Blogging from Las Vegas
Malene Freudendal-Pedersen reports from Las Vegas. With its 600,000 citizens, casinos and massive energy usage, the city challenges the concept ‘sustainable urban development’.
Sustainable Transportation – not in Las Vegas
Today, I attended a conference session called ‘Making sustainable transportation work’. A critical subject, particularly in a city like Las Vegas. Unfortunately the session was not about sustainable mobility but about technologies which can subsidize fossil fuel engines. This is not sustainable transportation but environmentally friendly transportation. Furthermore, the discussion on how to produce these new propellants and the environmental consequences this might have was almost completely absent.
The outcome was not a visionary discussion. Instead the crux of the debate was how to continue our transportation patterns as we know them through technological developments. The fact that everything else seems impossible is understandable in a city like Las Vegas. A city, which is, to an extremely high degree, planned for and functions to serve cars.
Six lanes in each direction is more the rule than the exception - also downtown. Pedestrian crossings are relatively far from one another and it is prohibited to cross the street anywhere else. If you break this rule, big fines awaits – 100 $ per lane. So if one gets tired from waiting and chooses to risk his or her life crossing six lanes, it cannot only be dangerous. It can also become very expensive.
I know for a fact – because I bought a guide book – that there is public transportation in Las Vegas. I also know that you cannot buy a ticket in the bus because I found a bus stop where people kindly informed me about this.
What I don’t know is where to buy the bus ticket. In the end I think I will have to go online to figure it out (it was not written in the guidebook) since there is no help on the streets of Las Vegas. If you don’t drive your own car, you grab a taxi.

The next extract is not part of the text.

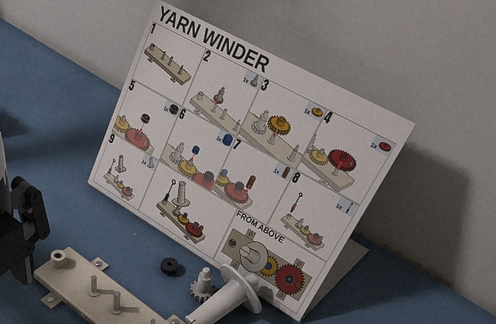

Thus I succeeded in getting two helpful people to discuss on my behalf whether a 10 minute walk was possible or if I should take a taxi.
Tomorrow’s project will be to buy a bus ticket and see if I am able to find places in Las Vegas in which life is (just a little) about more than slot machines, loud music and junk food.


Comments
The odd thing about Las Vegas is that it has a rich pedestrian life--inside.
Each casino is set up as a giant shopping mall where it is possible to find hundreds of shops, dozens of restaurants, various activities, and the ubiquitous slot machines often designed to evoke the experience of walking through a liveable walkable (though air-conditioned) city.
As in many places, the public transportation system exists for the most part to transport the poorest members of the workforce--the armies of dishwashers and housekeeping staffs that work in the downtown hotels and casinos.
It's interesting to look also at Los Angeles which has a vastly more diversified economy, but a similar sprawl, and a quite remarkable bus system that moves huge numbers of passengers daily--again primarily poor people who can't afford a car in that most car-centric of cites.
It's interesting to look also at Los Angeles which has a vastly more diversified economy, but a similar sprawl, and a quite remarkable bus system that moves huge numbers of passengers daily--again primarily poor people who can't afford a car in that most car-centric of cites.
Unfortunately public transportation is not self-sustainable in the most cities of the world (maybe China could make the exception) and it works only with the help of the authorities; Since Las Vegas is a tourist destination the city's authorities should be more careful with the public transportation.